As the MEGA app is continuing development, the training materials for nurses on mental health and health care are ready for testing and implementation. The pilot test was carried out by the UFS team in actual settings. The training was conducted in a boardroom of the Heidedal Community Health Centre (CHC) at the Pelonomi Hospital in the Free State province. Despite the clinics being busy with their daily work, the training was prioritised, and one nurse and one social worker of the clinic were released for the pilot training for one full day.
In preparation, the trainer of the UFS team put together a book with the relevant training materials and supplements supplied by the MEGA project as well as an additionally sourced video on depression, a contextually appropriate article on depression conducted among Sesotho speaking respondents in the Mangaung Metro area, where the UFS team focuses their MEGA project activities. The Free State team further included a cultural competency test in the materials.

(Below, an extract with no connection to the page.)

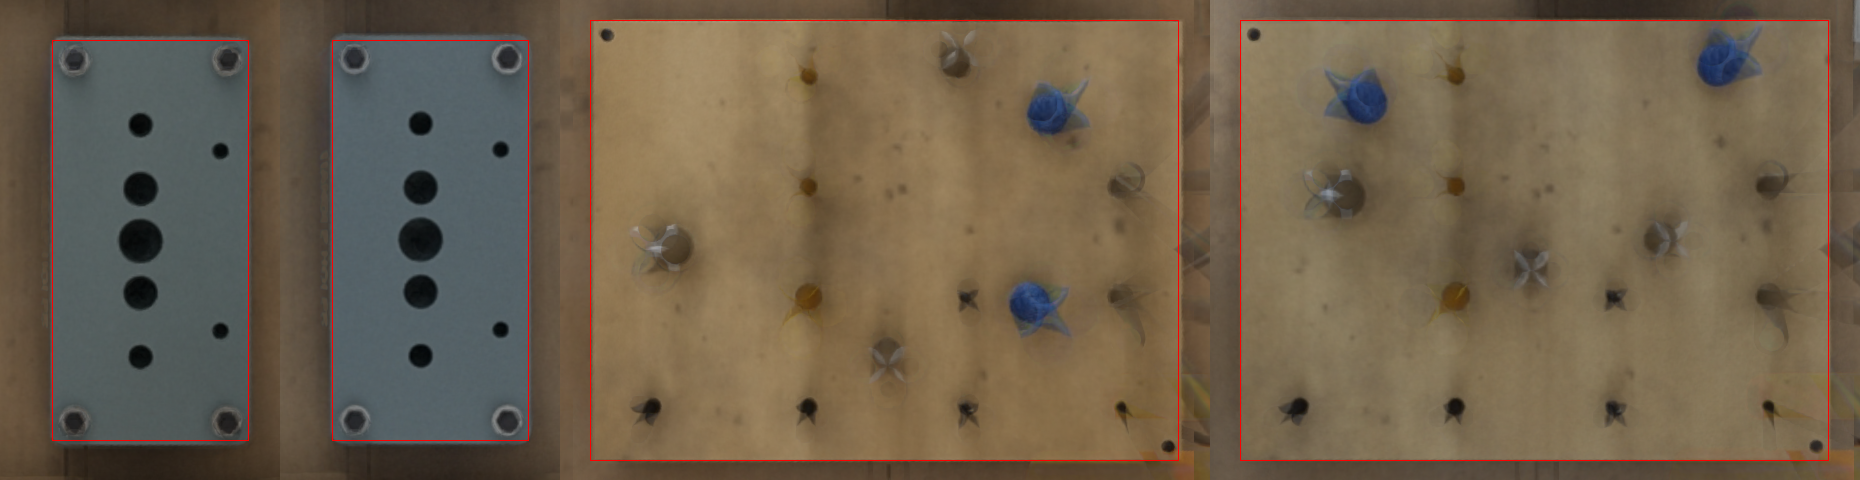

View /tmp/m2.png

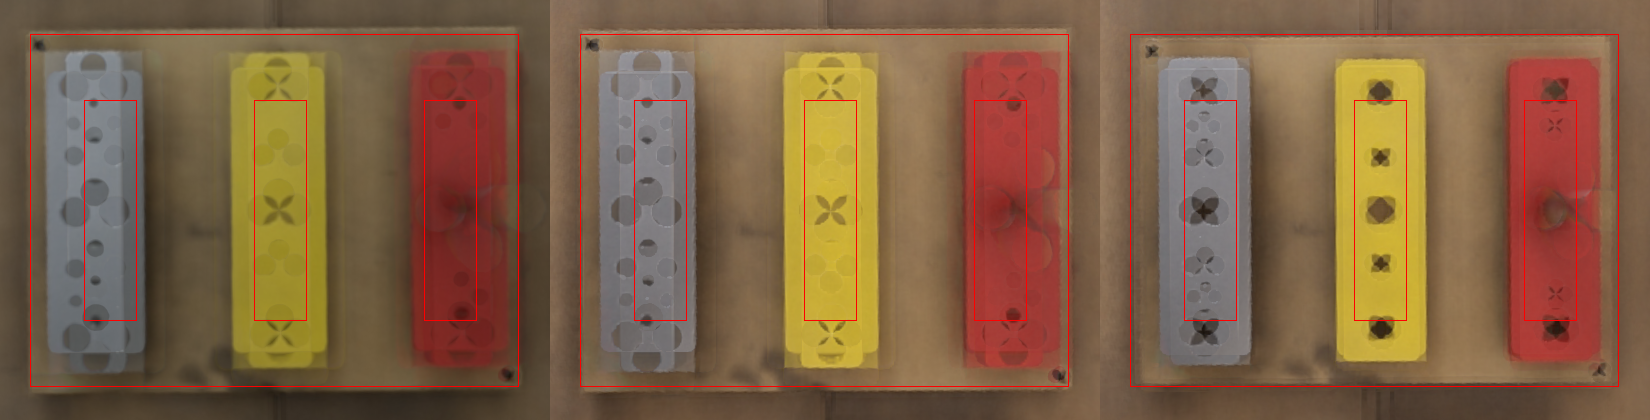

Despite meticulous planning and preparation, the UFS team faced some challenges. An unannounced taxi strike occurred on the day the training was scheduled for. As a result, several nurses working in the facility were absent, and the nurse who was earmarked to be trained could not be spared because the clinic was severely short-staffed. Only the social worker was released for the training.
The training commenced at 09:00. After an hour of training, the trainee informed the team that she is unable to stay much longer as she must attend to patients at a special clinic on a Wednesday (which was the training day). The team was not informed about this situation beforehand. The team requested the trainee to at least complete the Personal Reflection checkbox sheet and to go through the app questions and get her impressions on that and the training she was able to undergo. Completing the checkbox sheet took up 10 minutes and going through the evaluation took up 30 minutes.
The trainee expressed her gratitude for the training and the book with training materials and supplementary information on mental health and mental health care, and expressed that she would like to be part of the rest of the training, provided it is spread over two-hour sessions and several days – on days and times that suit all the trainees identified for the training.
It is clear from the pilot experience that it may prove challenging to recruit nurses for the eventual formal training, and to get their buy-in. Furthermore, the UFS MEGA team will have to customize the training per the needs of clinics. The team will have to work very hard to get buy-in from the Free State Department of Health, facility managers and the identified trainees for the training to take place successfully.
It should also be noted that mental health care is a lower priority part of the public health care system in the Free State, and presumably elsewhere in South Africa. In general, mental healthcare receives less time, attention and resources in comparison to other health care programmes. For this reason, it may be difficult to recruit nurses for training.
A short evaluation of the training that did take place on the day was conducted. The trainee was asked to name mental health/illness topics she would like to see included in the eight-hour training course on mental health and mental health care. She indicated that she would like to see information on depression and stress and the differences between the two. These two concepts are contextually not often separated by the patients and some nurses. The same is true for PTSD and anxiety. It is important to include clear guidelines for nurses to distinguish between stress, depression, PTSD and anxiety.”
She also suggested information for nurses and social workers pertaining to referral to a psychiatric unit or a psychologist/ psychiatrist. Clear guidelines should be provided about when a patient can be treated in a clinic and when a patient should be referred for a higher level of care.
The trainee was also asked her opinion about the scheduling of the training. She indicated that a whole day is too long to take personnel out of their duty, as clinics are short-staffed. It will, therefore, be better to break up the training into two hours over several days.